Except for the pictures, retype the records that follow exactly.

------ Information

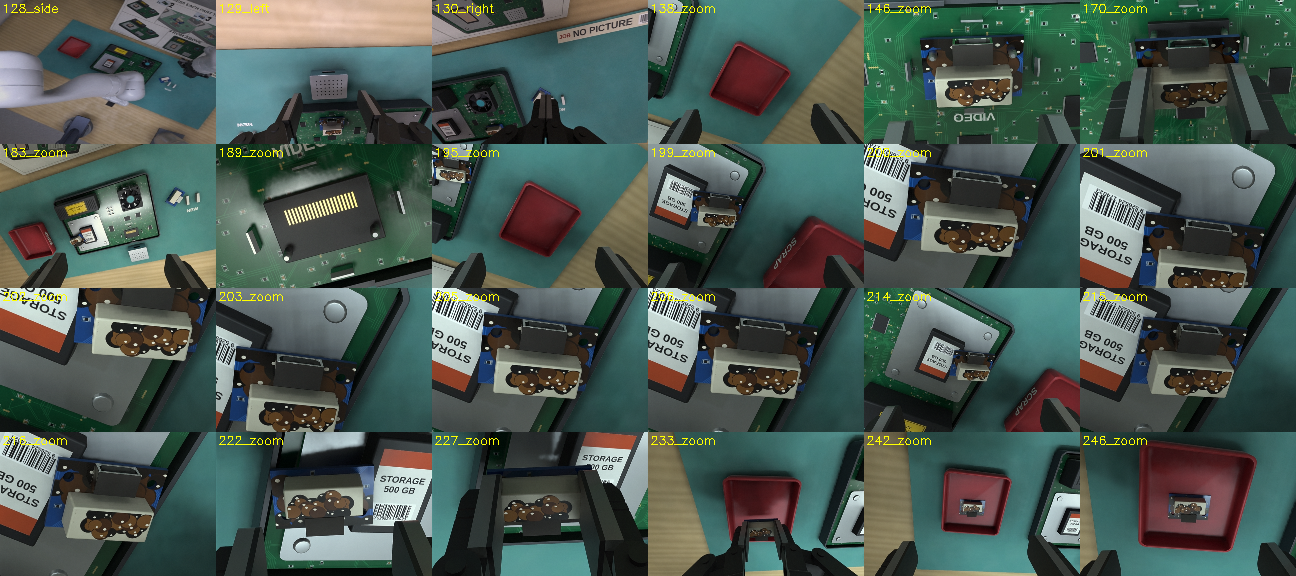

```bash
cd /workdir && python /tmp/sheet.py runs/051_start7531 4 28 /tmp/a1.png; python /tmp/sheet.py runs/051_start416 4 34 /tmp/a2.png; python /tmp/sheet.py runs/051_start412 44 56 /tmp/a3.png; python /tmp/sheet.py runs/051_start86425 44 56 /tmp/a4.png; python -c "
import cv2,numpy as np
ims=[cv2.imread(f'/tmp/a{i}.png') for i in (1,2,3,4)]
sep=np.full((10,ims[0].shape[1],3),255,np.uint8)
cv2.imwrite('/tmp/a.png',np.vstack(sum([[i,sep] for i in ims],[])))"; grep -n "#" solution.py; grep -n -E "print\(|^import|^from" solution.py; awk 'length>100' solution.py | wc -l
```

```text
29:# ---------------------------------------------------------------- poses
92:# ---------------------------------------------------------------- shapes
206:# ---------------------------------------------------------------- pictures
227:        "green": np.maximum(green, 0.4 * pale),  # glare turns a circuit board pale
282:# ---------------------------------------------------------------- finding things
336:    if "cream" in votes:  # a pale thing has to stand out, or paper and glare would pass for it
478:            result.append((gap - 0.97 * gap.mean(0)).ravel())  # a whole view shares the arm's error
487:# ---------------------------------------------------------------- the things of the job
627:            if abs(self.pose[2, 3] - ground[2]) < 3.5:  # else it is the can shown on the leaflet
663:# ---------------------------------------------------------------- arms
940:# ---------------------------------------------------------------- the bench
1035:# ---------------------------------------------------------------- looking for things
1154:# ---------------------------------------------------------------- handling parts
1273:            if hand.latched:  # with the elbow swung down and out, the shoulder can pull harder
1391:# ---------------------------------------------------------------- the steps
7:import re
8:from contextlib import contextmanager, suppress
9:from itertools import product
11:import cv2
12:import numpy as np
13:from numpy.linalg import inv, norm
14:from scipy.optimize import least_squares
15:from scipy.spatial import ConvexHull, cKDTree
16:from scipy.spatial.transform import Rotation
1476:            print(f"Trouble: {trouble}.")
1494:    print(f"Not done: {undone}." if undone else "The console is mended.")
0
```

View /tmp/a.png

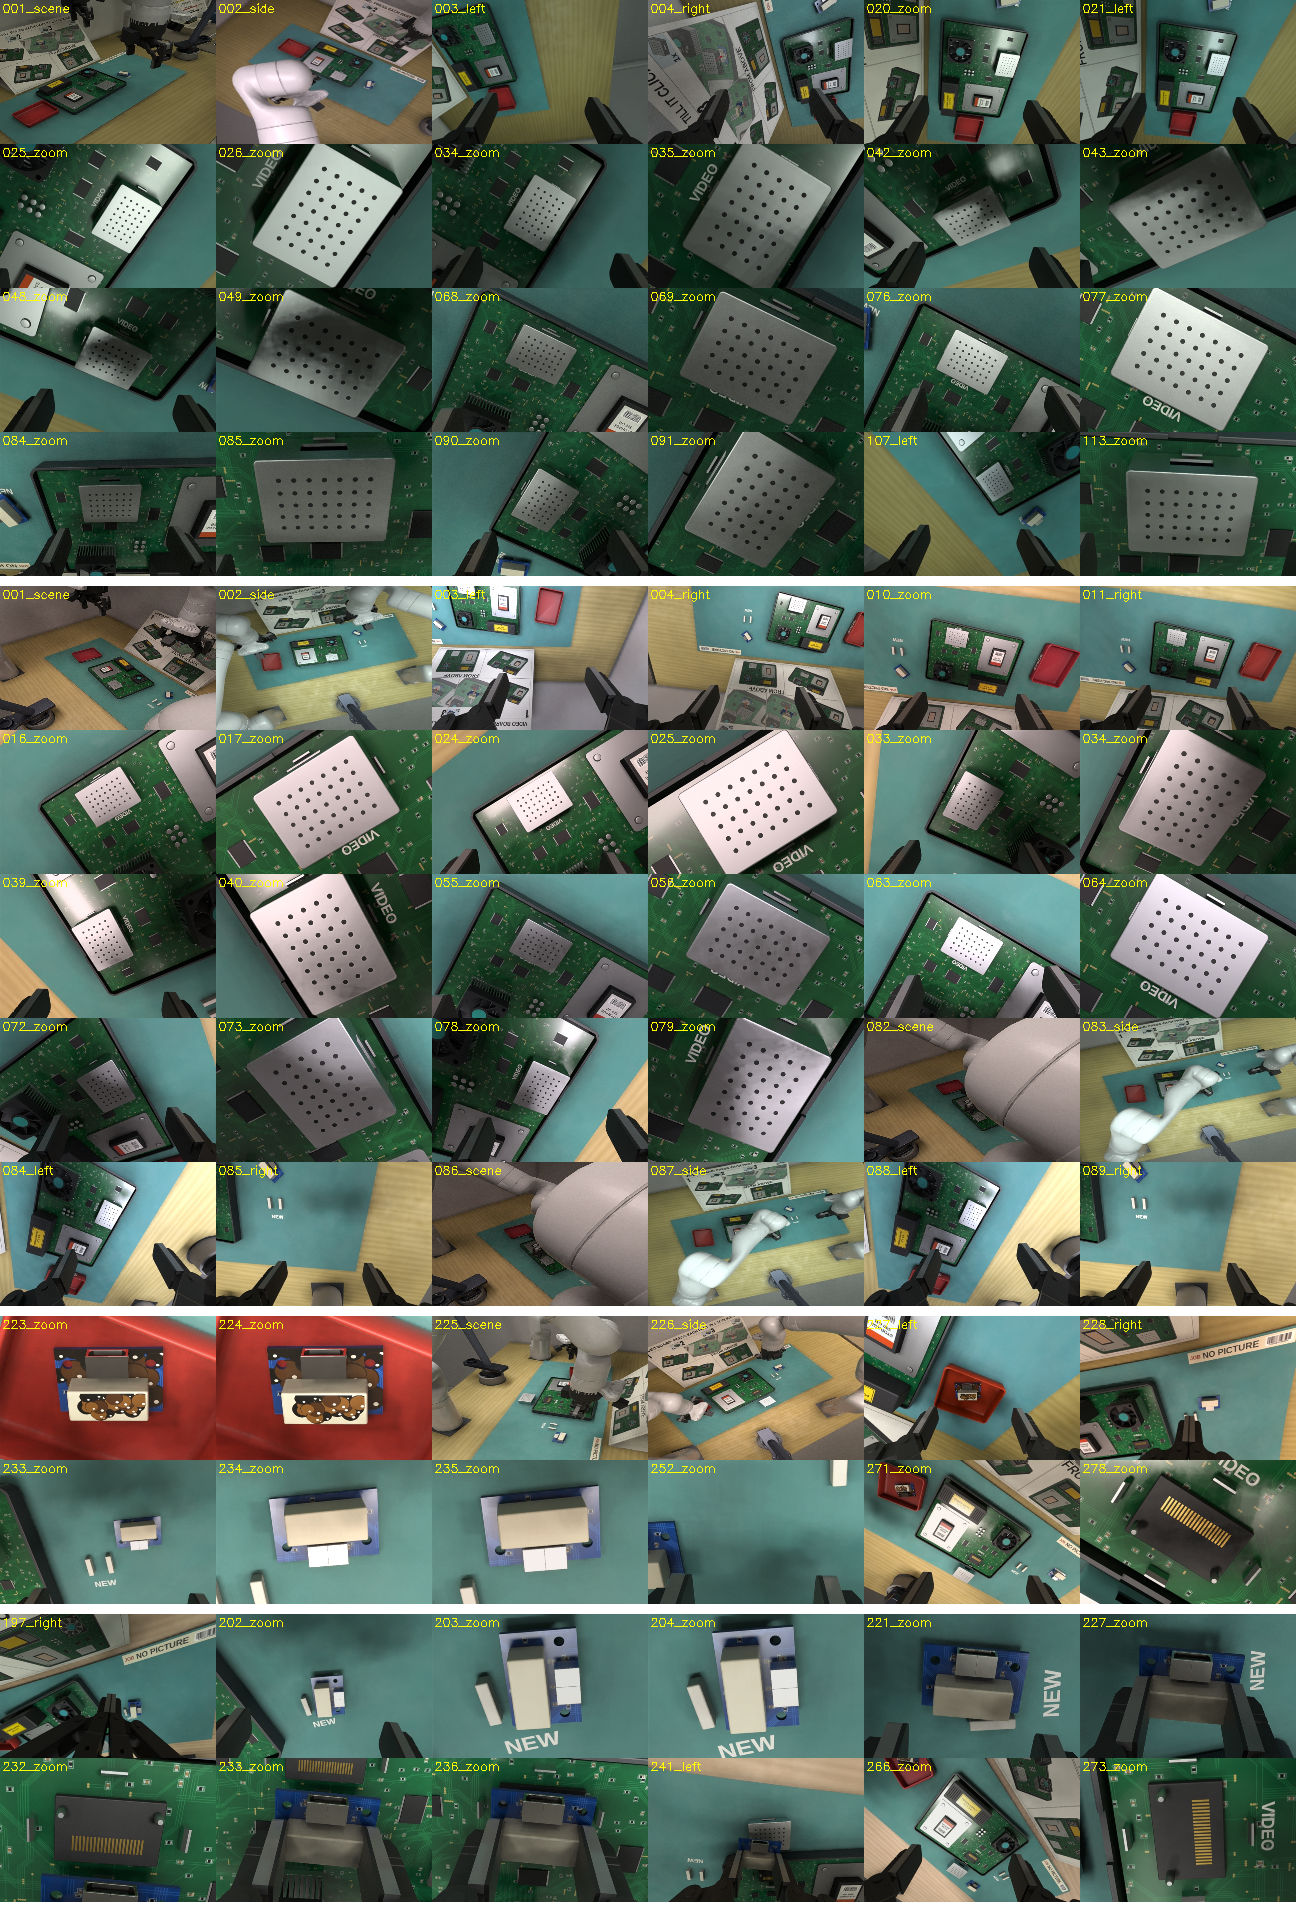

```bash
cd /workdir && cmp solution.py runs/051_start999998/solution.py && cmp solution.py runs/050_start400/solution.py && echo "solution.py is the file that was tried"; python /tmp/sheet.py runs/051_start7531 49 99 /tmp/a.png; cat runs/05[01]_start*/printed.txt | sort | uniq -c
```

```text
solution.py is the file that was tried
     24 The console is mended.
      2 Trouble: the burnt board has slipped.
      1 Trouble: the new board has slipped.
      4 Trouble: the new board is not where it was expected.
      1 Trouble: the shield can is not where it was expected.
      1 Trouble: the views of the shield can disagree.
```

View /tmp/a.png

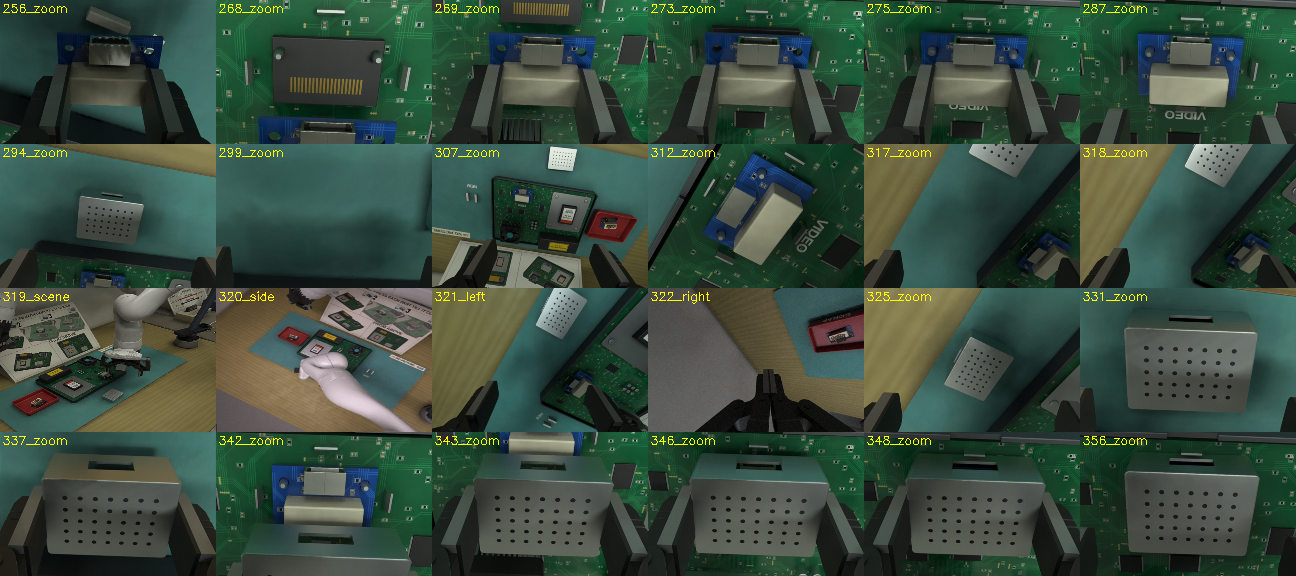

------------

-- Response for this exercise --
```bash
cd /workdir && python /tmp/sheet.py runs/051_start7531 4 28 /tmp/a1.png; python /tmp/sheet.py runs/051_start416 4 34 /tmp/a2.png; python /tmp/sheet.py runs/051_start412 44 56 /tmp/a3.png; python /tmp/sheet.py runs/051_start86425 44 56 /tmp/a4.png; python -c "
import cv2,numpy as np
ims=[cv2.imread(f'/tmp/a{i}.png') for i in (1,2,3,4)]
sep=np.full((10,ims[0].shape[1],3),255,np.uint8)
cv2.imwrite('/tmp/a.png',np.vstack(sum([[i,sep] for i in ims],[])))"; grep -n "#" solution.py; grep -n -E "print\(|^import|^from" solution.py; awk 'length>100' solution.py | wc -l
```

```text
29:# ---------------------------------------------------------------- poses
92:# ---------------------------------------------------------------- shapes
206:# ---------------------------------------------------------------- pictures
227:        "green": np.maximum(green, 0.4 * pale),  # glare turns a circuit board pale
282:# ---------------------------------------------------------------- finding things
336:    if "cream" in votes:  # a pale thing has to stand out, or paper and glare would pass for it
478:            result.append((gap - 0.97 * gap.mean(0)).ravel())  # a whole view shares the arm's error
487:# ---------------------------------------------------------------- the things of the job
627:            if abs(self.pose[2, 3] - ground[2]) < 3.5:  # else it is the can shown on the leaflet
663:# ---------------------------------------------------------------- arms
940:# ---------------------------------------------------------------- the bench
1035:# ---------------------------------------------------------------- looking for things
1154:# ---------------------------------------------------------------- handling parts
1273:            if hand.latched:  # with the elbow swung down and out, the shoulder can pull harder
1391:# ---------------------------------------------------------------- the steps
7:import re
8:from contextlib import contextmanager, suppress
9:from itertools import product
11:import cv2
12:import numpy as np
13:from numpy.linalg import inv, norm
14:from scipy.optimize import least_squares
15:from scipy.spatial import ConvexHull, cKDTree
16:from scipy.spatial.transform import Rotation
1476:            print(f"Trouble: {trouble}.")
1494:    print(f"Not done: {undone}." if undone else "The console is mended.")
0
```

View /tmp/a.png


```bash
cd /workdir && cmp solution.py runs/051_start999998/solution.py && cmp solution.py runs/050_start400/solution.py && echo "solution.py is the file that was tried"; python /tmp/sheet.py runs/051_start7531 49 99 /tmp/a.png; cat runs/05[01]_start*/printed.txt | sort | uniq -c
```

```text
solution.py is the file that was tried
     24 The console is mended.
      2 Trouble: the burnt board has slipped.
      1 Trouble: the new board has slipped.
      4 Trouble: the new board is not where it was expected.
      1 Trouble: the shield can is not where it was expected.
      1 Trouble: the views of the shield can disagree.
```

View /tmp/a.png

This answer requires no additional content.